November’s vote is the first in what analysts call a “two trip” effort, said David McCuan, a political science professor at Sonoma State University. The initial goal is to raise the profile of the issue, demonstrating whether it is viable or not, he said. If the measure, which needs a simple majority to pass, performs better than expected — losing by only 5 or 6 points — efforts will expand, he predicted.
“If you can do it here, then you take that learning experience and send it other places,” he said.
In banners and yard signs, opposition has united many Sonoma County locals who seek to protect their region’s rich agricultural heritage, only 50 miles or so north of the Golden Gate.
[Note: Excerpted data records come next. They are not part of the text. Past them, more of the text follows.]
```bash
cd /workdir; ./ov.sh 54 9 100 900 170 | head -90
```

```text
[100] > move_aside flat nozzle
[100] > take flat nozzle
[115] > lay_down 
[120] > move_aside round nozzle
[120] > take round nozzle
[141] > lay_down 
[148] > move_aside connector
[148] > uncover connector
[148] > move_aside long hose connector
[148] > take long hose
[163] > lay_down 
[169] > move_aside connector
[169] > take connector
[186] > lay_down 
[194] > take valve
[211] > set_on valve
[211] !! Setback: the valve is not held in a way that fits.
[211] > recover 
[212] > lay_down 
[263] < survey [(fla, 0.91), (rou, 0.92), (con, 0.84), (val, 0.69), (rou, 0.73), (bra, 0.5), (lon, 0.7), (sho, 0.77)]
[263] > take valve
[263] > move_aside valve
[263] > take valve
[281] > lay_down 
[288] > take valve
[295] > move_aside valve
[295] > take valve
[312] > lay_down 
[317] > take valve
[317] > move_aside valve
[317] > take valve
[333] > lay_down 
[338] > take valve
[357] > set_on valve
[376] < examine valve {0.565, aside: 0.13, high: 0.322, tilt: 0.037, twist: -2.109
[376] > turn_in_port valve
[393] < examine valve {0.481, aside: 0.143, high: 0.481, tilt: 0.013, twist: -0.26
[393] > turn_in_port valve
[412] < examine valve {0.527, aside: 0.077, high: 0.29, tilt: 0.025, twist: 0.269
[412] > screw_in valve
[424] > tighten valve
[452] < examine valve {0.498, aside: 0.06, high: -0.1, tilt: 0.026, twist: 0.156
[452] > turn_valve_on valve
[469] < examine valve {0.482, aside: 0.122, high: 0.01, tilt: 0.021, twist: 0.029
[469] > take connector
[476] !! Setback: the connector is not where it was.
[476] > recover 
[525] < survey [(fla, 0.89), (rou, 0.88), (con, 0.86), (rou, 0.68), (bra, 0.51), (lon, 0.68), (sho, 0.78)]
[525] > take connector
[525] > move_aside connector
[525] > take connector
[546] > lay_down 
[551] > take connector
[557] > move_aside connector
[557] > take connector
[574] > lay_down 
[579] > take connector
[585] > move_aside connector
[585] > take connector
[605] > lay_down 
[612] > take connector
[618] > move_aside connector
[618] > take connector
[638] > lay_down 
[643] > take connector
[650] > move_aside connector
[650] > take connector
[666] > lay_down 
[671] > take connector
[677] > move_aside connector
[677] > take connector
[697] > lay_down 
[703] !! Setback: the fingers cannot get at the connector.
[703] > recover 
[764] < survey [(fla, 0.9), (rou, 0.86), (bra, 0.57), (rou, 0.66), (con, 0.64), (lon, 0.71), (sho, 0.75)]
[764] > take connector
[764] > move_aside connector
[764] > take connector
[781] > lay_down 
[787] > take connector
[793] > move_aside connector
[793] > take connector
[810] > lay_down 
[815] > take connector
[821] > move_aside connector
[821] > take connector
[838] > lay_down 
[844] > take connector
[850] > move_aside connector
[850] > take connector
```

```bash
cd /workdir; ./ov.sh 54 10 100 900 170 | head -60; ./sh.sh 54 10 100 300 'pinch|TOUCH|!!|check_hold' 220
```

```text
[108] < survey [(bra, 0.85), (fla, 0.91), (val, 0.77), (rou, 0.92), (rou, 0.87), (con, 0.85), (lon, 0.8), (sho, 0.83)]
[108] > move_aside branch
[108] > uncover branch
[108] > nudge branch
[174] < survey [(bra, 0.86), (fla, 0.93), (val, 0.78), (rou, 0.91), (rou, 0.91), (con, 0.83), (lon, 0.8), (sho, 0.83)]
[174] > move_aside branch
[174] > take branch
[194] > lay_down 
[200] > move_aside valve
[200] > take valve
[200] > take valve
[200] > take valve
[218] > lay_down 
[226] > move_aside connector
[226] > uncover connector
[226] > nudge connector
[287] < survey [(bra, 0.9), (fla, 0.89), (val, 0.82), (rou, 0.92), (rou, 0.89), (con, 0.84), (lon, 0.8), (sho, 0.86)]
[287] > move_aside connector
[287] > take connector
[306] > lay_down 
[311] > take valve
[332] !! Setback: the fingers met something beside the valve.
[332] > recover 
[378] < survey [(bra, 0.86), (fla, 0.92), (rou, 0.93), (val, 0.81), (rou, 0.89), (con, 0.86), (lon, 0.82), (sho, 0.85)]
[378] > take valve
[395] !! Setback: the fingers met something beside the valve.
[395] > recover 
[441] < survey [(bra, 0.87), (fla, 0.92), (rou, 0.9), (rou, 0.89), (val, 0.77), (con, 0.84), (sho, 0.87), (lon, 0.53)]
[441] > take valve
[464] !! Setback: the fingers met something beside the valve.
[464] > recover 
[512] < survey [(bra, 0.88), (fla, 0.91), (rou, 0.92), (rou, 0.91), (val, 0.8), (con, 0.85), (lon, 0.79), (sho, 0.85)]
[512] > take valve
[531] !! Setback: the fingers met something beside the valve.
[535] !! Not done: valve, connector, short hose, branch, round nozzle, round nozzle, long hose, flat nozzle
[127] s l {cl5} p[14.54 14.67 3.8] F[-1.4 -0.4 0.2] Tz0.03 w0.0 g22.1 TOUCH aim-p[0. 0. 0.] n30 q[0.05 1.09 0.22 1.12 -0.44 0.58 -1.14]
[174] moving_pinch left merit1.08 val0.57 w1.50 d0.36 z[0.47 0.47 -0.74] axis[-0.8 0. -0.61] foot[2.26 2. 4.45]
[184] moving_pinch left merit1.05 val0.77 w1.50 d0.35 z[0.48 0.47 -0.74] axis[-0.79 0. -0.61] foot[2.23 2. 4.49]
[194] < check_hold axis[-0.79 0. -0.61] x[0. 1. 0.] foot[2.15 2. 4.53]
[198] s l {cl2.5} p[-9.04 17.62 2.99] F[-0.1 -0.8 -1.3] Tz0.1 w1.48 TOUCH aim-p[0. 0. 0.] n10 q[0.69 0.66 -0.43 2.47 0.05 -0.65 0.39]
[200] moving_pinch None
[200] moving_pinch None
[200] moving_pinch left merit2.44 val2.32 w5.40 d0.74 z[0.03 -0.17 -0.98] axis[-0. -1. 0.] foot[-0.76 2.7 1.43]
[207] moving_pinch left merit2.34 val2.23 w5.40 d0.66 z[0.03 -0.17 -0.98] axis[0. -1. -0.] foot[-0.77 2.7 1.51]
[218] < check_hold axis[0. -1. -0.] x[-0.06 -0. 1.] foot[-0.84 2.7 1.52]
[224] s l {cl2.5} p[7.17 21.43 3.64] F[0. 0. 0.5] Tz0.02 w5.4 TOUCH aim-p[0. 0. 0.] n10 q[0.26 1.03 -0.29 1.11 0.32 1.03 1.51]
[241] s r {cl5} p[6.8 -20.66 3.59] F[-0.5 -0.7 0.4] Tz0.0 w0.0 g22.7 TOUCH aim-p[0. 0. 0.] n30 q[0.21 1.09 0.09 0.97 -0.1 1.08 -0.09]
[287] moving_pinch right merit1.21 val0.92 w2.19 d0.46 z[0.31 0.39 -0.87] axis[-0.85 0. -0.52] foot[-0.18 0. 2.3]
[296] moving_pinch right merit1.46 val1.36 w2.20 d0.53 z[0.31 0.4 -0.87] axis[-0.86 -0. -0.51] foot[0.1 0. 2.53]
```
At least $1.3 million had been raised as of late September to defeat the measure, with major gifts from Western United Dairies, Perdue’s Poultry and the National Pork Producers Council in Iowa. Supporters had raised less than $200,000.
With no reliable polling on voter sentiment, its fate is unclear.
In a rare show of political unity, both the local Republican and Democratic parties are opposed, along with a slew of local cities and lawmakers, chefs and animal care experts.
It is opposed by Straus Family Creamery and Clover Sonoma, which buy more than half their milk from Sonoma County. Cowgirl Creamery, arguably the Bay Area’s most iconic cheese company, is opposed.
The Marin Agricultural Land Trust warned about “the ripple effect it will have on our vibrant food systems.”
Ranchers in the San Bernardino Valley, Tuolumne and elsewhere donated to the opposition.
“We believe in supporting each other…when extreme animal rights activists introduce flawed ballot measures,” said John Hammon of the Tulare County Cattlemen’s Association, 300 miles away.
Weber, the poultry farmer, and his younger brother Scott have pondered how to improve and save a farm that was started with tiny hen houses on a handful of acres by their great grandparents, economic refugees from Germany.
With an MBA from Santa Clara University and experience at Hewlett Packard and Intel, Weber spent the brothers’ inheritance on modernization, adding new, larger and cage-free buildings. They installed belts in the hen houses to carry away poop, so there is less stink and fewer flies. The poop is air-dried, processed into pellets and sold as fertilizer.
Recent years have been stressful. They’ve added locks to their facility doors after activists broke in, and screens on their henhouses to fend off wild birds carrying avian flu.
He keeps the results of his annual audit from the certifying organization Humane Farm Animal Care in a tidy white binder. “Good bird condition, detailed records, good litter quality,” it reads. “Clear records, efficient and detailed traceability. Knowledgeable, attentive employees.”
The only way that Weber Farms could comply with Measure J is to buy more parcels to split up the flocks, he said. But with Sonoma farmland selling for $300,000 an acre, that’s out of reach.
“This has nothing to do with how good of a job we’re doing,” he said with bitterness. “And if you get rid of your good operators, where are you going to get your food?”